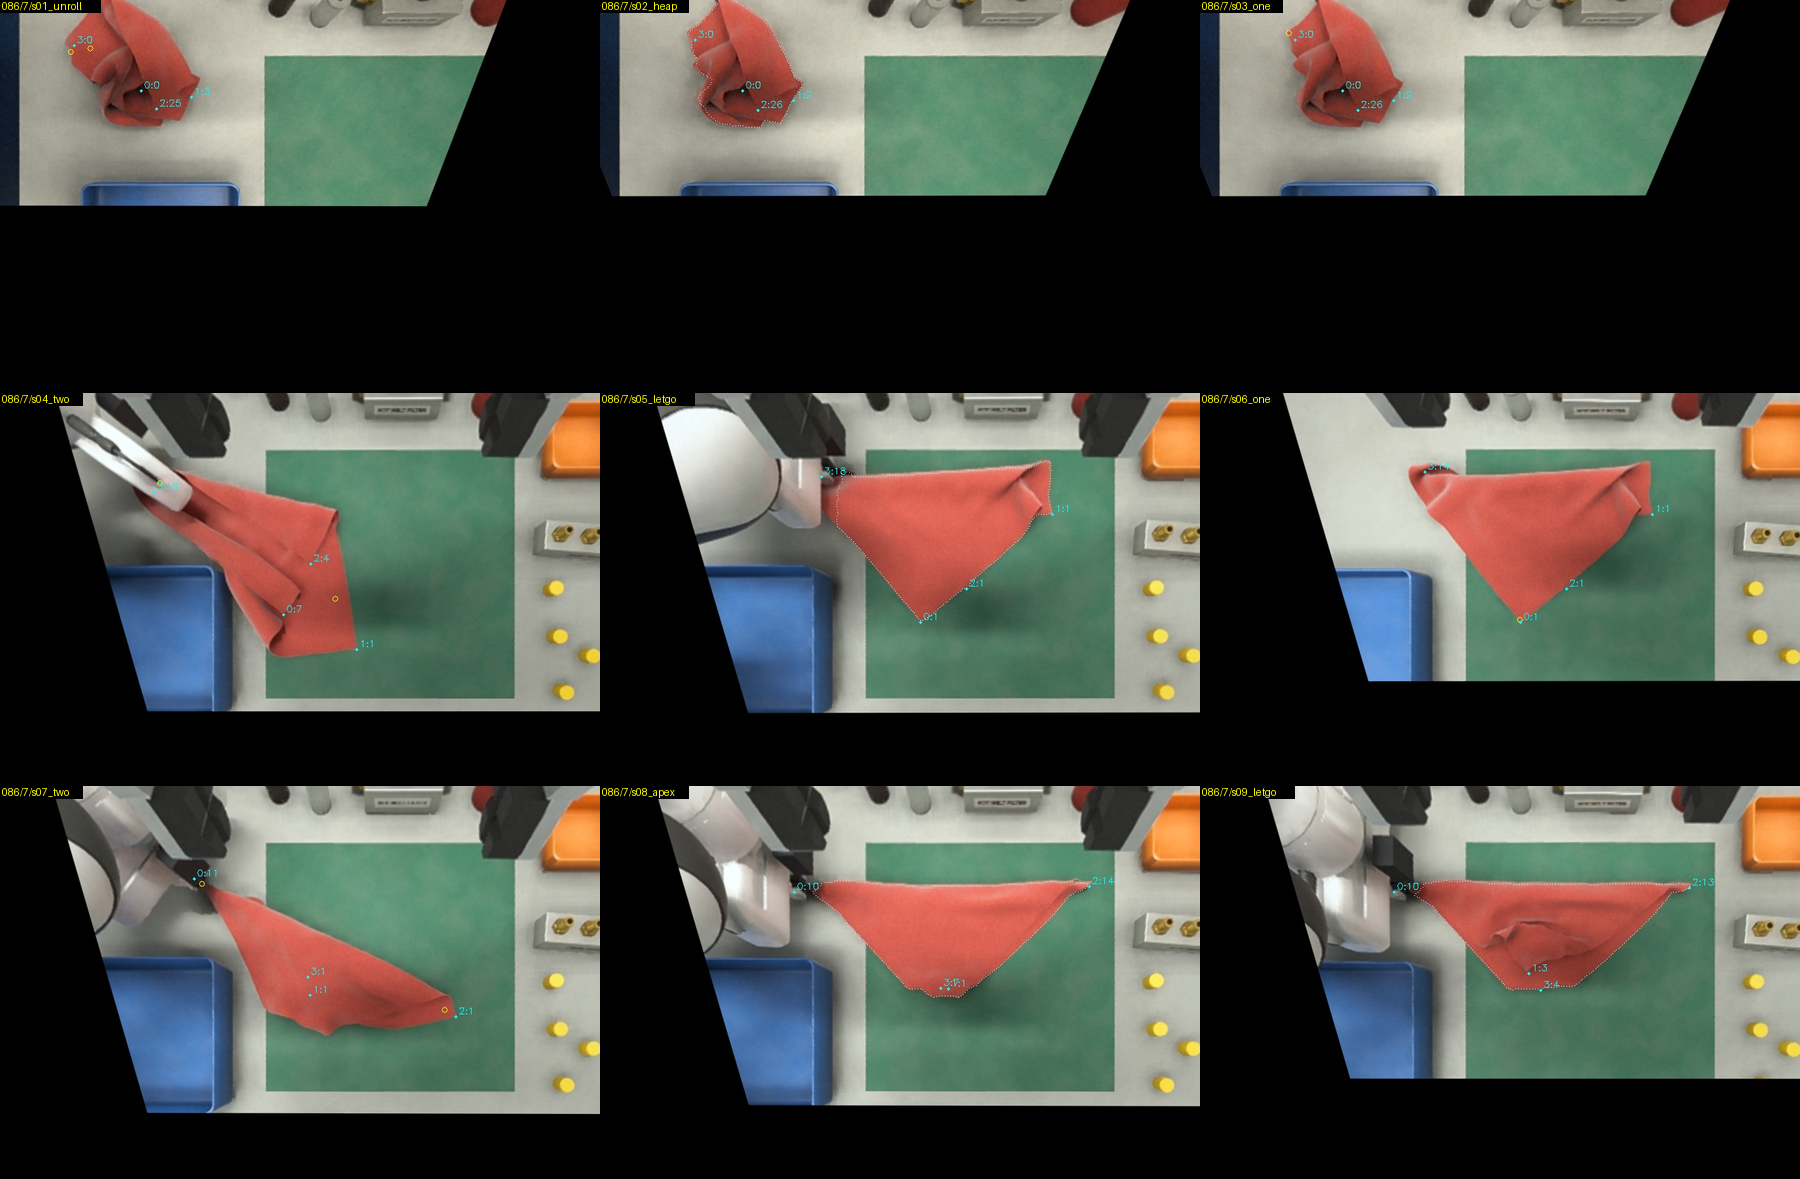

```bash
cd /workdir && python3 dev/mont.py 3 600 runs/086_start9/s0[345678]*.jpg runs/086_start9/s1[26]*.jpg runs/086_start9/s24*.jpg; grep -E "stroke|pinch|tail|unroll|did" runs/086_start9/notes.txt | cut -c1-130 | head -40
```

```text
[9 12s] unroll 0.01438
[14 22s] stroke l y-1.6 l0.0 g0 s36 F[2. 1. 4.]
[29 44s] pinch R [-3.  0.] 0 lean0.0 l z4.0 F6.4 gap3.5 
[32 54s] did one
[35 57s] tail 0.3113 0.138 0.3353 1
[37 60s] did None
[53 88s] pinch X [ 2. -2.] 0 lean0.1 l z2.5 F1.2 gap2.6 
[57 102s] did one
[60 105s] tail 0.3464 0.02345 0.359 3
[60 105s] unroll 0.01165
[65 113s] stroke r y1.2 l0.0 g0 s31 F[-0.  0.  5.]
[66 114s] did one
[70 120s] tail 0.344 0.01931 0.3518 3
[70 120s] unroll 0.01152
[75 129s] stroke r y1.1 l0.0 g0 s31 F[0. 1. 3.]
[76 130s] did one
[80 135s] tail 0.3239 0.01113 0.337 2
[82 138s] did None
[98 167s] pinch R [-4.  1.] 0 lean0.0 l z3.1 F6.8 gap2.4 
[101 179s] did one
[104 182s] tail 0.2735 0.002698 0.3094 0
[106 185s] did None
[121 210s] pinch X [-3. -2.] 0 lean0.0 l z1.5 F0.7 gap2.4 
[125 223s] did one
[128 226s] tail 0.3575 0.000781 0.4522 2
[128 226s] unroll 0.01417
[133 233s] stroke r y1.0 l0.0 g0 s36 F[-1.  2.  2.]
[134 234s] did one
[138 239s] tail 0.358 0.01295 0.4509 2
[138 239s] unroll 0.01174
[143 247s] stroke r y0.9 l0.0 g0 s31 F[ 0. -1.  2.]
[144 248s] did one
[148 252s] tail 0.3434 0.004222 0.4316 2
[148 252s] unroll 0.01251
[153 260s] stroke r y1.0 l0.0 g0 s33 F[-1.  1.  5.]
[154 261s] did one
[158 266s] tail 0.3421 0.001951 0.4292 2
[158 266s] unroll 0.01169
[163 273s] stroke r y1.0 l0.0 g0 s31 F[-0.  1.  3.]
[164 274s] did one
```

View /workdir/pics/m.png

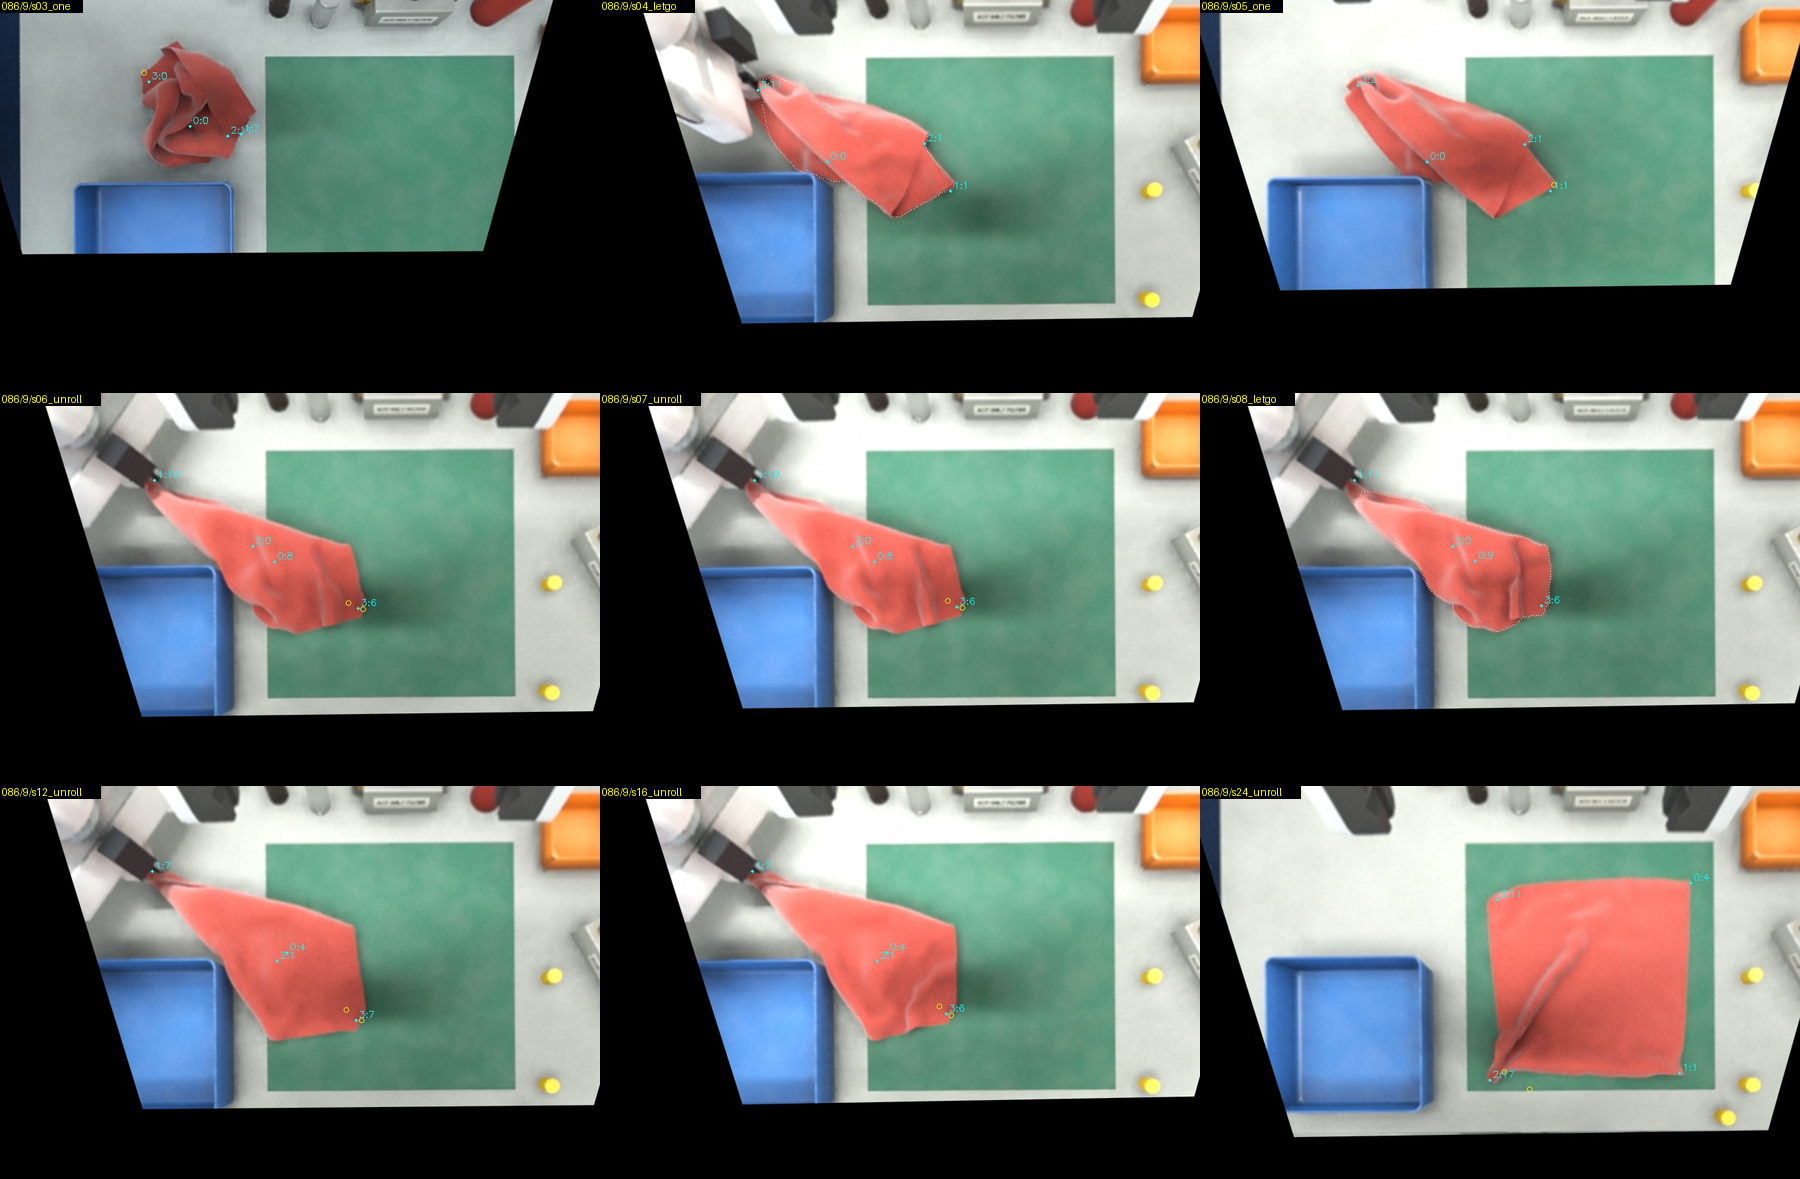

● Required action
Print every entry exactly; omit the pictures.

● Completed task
```bash
cd /workdir && python3 dev/mont.py 3 600 runs/086_start9/s0[345678]*.jpg runs/086_start9/s1[26]*.jpg runs/086_start9/s24*.jpg; grep -E "stroke|pinch|tail|unroll|did" runs/086_start9/notes.txt | cut -c1-130 | head -40
```

```text
[9 12s] unroll 0.01438
[14 22s] stroke l y-1.6 l0.0 g0 s36 F[2. 1. 4.]
[29 44s] pinch R [-3.  0.] 0 lean0.0 l z4.0 F6.4 gap3.5 
[32 54s] did one
[35 57s] tail 0.3113 0.138 0.3353 1
[37 60s] did None
[53 88s] pinch X [ 2. -2.] 0 lean0.1 l z2.5 F1.2 gap2.6 
[57 102s] did one
[60 105s] tail 0.3464 0.02345 0.359 3
[60 105s] unroll 0.01165
[65 113s] stroke r y1.2 l0.0 g0 s31 F[-0.  0.  5.]
[66 114s] did one
[70 120s] tail 0.344 0.01931 0.3518 3
[70 120s] unroll 0.01152
[75 129s] stroke r y1.1 l0.0 g0 s31 F[0. 1. 3.]
[76 130s] did one
[80 135s] tail 0.3239 0.01113 0.337 2
[82 138s] did None
[98 167s] pinch R [-4.  1.] 0 lean0.0 l z3.1 F6.8 gap2.4 
[101 179s] did one
[104 182s] tail 0.2735 0.002698 0.3094 0
[106 185s] did None
[121 210s] pinch X [-3. -2.] 0 lean0.0 l z1.5 F0.7 gap2.4 
[125 223s] did one
[128 226s] tail 0.3575 0.000781 0.4522 2
[128 226s] unroll 0.01417
[133 233s] stroke r y1.0 l0.0 g0 s36 F[-1.  2.  2.]
[134 234s] did one
[138 239s] tail 0.358 0.01295 0.4509 2
[138 239s] unroll 0.01174
[143 247s] stroke r y0.9 l0.0 g0 s31 F[ 0. -1.  2.]
[144 248s] did one
[148 252s] tail 0.3434 0.004222 0.4316 2
[148 252s] unroll 0.01251
[153 260s] stroke r y1.0 l0.0 g0 s33 F[-1.  1.  5.]
[154 261s] did one
[158 266s] tail 0.3421 0.001951 0.4292 2
[158 266s] unroll 0.01169
[163 273s] stroke r y1.0 l0.0 g0 s31 F[-0.  1.  3.]
[164 274s] did one
```

View /workdir/pics/m.png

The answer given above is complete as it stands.